Les solutions classiques sont connues : augmenter les impôts ou réduire les dépenses publiques. Mais une consolidation trop brutale peut casser la croissance, réduire le dénominateur du ratio dette sur PIB et rendre l’ajustement plus douloureux. L’Espagne l’a montré après 2010. L’austérité ne suffit donc pas toujours à réduire rapidement le poids de la dette.
Reste une troisième voie : laisser l’inflation éroder la valeur réelle des dettes. Mais le mécanisme est plus complexe qu’il n’y paraît. Si les investisseurs anticipent une inflation durable, ils demanderont des taux d’intérêt nominaux plus élevés. L’inflation ne réduit alors plus la dette, puisque son coût de refinancement augmente en parallèle. Toute la question consiste donc à maintenir les taux d’intérêt en dessous de l’inflation.
C’est ici qu’intervient la répression financière. Elle consiste à orienter l’épargne domestique vers le financement des États, par les banques, les assureurs et les fonds de pension, tout en maintenant le rendement réel de l’épargne à un niveau faible. Les banques deviennent alors davantage captives de leur dette souveraine nationale et les États peuvent continuer à se financer auprès de leur propre système bancaire à bon compte.
L’« euthanasie des rentiers » deviendrait une euthanasie lente des épargnants : inflation supérieure au rendement net de l’épargne, fiscalité sur le capital, taux réels faibles et incitation à conserver l’épargne dans des circuits domestiques.
Cette évolution entraînerait un retour du souverainisme monétaire et financier. L’épargne deviendrait plus visqueuse, moins mobile entre pays, chaque État cherchant à préserver sa propre base de financement.
C’est aussi l’un des obstacles les plus sous-estimés à la consolidation bancaire européenne et à la création d’un marché européen des capitaux.
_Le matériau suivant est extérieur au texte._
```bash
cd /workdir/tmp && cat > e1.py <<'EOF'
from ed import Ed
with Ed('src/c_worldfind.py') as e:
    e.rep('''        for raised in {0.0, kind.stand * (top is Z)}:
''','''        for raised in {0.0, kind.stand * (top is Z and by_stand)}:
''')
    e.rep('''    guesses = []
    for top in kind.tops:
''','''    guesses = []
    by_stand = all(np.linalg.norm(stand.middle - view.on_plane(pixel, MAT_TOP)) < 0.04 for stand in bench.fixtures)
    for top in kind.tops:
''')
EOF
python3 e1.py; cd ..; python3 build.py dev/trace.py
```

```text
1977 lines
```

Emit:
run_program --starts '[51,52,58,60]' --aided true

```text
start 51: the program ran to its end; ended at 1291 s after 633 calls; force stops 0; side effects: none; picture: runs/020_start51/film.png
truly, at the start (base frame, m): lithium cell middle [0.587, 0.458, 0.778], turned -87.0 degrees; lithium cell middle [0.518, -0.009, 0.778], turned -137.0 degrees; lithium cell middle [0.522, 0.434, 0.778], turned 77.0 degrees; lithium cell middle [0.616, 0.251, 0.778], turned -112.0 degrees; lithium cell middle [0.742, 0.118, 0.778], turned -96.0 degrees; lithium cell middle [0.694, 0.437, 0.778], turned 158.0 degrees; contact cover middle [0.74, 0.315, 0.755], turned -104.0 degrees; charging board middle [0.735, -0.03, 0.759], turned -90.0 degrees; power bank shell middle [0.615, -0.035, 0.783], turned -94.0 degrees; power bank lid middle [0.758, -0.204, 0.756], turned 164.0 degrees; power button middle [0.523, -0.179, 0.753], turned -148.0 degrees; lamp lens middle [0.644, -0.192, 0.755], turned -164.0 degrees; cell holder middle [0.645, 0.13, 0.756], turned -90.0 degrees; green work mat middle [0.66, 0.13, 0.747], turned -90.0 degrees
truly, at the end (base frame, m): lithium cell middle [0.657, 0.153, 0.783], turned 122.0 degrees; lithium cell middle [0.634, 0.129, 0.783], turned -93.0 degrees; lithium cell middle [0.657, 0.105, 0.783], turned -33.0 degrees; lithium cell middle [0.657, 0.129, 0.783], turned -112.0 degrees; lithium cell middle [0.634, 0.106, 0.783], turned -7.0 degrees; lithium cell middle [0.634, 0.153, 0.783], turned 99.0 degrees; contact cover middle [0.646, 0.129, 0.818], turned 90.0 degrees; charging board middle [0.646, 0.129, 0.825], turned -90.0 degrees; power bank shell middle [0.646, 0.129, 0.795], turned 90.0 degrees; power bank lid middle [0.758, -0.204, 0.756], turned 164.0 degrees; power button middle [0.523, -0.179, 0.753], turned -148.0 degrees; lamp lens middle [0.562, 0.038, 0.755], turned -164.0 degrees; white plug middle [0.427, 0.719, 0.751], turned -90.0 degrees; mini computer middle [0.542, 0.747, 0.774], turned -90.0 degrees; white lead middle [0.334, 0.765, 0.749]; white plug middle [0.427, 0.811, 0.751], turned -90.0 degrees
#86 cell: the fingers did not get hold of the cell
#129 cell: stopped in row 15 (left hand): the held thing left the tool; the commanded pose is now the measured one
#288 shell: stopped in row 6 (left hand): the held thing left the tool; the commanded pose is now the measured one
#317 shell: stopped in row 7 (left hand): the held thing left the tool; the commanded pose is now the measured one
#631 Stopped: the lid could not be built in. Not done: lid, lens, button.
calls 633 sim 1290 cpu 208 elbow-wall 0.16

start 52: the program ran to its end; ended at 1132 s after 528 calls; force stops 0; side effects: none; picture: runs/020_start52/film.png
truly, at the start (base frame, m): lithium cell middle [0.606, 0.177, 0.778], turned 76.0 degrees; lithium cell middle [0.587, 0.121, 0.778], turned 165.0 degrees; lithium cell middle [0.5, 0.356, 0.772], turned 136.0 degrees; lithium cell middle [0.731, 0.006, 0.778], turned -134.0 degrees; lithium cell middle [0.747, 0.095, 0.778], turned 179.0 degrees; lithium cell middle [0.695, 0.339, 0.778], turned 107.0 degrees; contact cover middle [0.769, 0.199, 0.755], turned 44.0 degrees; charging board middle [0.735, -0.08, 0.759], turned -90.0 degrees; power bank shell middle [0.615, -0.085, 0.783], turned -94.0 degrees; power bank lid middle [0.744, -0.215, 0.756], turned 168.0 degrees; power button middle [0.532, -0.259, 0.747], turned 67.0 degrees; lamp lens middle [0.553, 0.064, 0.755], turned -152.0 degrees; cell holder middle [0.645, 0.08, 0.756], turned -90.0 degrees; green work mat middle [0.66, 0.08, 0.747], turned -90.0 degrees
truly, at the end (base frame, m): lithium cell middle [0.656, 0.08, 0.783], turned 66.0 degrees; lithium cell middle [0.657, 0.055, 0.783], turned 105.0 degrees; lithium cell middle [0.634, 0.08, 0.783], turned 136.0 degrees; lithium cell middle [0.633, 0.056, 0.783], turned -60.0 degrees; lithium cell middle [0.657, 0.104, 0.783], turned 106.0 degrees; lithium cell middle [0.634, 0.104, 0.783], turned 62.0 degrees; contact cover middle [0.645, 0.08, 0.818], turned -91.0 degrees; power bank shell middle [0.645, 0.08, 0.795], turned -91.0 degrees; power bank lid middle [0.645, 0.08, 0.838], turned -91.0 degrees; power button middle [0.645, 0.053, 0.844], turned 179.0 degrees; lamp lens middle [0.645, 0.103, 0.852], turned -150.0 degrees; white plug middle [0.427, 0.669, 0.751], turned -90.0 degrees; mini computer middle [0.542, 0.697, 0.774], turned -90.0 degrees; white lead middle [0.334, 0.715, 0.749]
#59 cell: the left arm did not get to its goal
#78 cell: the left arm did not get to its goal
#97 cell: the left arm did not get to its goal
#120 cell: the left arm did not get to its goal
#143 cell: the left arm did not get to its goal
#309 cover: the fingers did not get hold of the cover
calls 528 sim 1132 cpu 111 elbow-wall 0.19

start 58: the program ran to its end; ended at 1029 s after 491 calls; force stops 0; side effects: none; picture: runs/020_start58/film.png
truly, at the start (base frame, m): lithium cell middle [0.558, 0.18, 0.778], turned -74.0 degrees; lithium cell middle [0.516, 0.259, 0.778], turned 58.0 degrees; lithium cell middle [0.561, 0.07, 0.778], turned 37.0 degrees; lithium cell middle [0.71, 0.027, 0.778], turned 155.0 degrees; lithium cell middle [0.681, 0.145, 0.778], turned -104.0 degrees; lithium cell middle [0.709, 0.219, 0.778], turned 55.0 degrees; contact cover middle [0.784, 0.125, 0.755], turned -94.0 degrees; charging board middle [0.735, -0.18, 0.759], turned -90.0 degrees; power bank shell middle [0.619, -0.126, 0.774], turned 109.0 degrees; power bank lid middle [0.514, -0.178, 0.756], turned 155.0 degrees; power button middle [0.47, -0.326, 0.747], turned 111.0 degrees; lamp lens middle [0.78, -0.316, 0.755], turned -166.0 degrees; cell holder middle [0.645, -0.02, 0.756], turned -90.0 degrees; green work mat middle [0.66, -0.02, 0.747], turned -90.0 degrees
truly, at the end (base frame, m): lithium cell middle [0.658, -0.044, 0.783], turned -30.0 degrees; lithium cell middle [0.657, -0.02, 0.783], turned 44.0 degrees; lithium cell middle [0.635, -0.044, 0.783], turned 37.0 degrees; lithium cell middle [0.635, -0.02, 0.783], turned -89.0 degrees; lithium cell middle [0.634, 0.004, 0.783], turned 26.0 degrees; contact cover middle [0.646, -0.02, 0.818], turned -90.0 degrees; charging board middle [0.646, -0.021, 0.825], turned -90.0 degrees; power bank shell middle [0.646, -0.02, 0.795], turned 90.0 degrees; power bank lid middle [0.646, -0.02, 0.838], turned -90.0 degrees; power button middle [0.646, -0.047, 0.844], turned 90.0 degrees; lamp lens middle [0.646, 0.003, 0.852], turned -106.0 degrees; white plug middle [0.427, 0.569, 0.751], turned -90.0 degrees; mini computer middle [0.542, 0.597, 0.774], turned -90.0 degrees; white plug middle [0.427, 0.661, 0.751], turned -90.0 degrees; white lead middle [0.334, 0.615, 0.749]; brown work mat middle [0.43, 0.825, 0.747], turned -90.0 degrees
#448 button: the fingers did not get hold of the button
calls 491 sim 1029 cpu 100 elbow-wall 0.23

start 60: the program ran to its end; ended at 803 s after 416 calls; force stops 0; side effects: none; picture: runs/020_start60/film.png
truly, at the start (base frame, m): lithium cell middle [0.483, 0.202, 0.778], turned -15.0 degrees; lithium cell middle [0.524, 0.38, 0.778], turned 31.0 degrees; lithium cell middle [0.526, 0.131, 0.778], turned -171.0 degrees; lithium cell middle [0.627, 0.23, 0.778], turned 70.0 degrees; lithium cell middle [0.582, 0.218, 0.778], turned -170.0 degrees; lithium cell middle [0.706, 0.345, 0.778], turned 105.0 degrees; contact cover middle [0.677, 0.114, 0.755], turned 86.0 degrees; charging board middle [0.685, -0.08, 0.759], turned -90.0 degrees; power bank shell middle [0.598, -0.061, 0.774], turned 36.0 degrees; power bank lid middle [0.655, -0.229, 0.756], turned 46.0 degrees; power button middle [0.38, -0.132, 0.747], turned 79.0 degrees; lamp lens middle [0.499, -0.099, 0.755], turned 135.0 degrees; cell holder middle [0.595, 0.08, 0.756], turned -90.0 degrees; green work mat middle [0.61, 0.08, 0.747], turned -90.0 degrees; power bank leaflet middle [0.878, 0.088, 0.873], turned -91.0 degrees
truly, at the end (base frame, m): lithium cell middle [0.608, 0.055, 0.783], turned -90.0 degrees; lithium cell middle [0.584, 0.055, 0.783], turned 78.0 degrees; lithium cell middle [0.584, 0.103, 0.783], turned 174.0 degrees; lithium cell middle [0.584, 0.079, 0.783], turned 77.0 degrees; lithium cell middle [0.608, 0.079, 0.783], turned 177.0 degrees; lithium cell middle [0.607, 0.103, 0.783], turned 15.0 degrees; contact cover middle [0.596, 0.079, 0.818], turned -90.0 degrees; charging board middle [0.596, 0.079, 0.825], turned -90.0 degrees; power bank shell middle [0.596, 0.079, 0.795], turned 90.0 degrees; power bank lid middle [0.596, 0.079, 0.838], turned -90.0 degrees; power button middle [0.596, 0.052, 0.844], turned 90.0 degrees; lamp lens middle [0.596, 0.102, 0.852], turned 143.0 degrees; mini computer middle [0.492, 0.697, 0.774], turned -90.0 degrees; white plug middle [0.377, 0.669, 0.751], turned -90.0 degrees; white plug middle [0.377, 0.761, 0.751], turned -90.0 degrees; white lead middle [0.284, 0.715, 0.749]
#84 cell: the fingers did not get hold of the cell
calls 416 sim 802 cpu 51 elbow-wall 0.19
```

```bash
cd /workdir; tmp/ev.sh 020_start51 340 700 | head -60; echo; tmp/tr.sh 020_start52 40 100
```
Une véritable mobilité de l’épargne révélerait immédiatement les écarts de qualité entre signatures souveraines. Et une mutualisation financière complète conduirait les pays budgétairement les plus solides à soutenir les plus fragiles.
Voilà le paradoxe européen : nous voulons une union des capitaux, mais nos dettes publiques nous ramènent vers les frontières nationales.
Derrière le débat sur la dette demeure une question : qui paiera ? Le contribuable, le bénéficiaire de dépenses publiques ou l’épargnant ?
Mon intuition est que ce sera, un peu, les trois.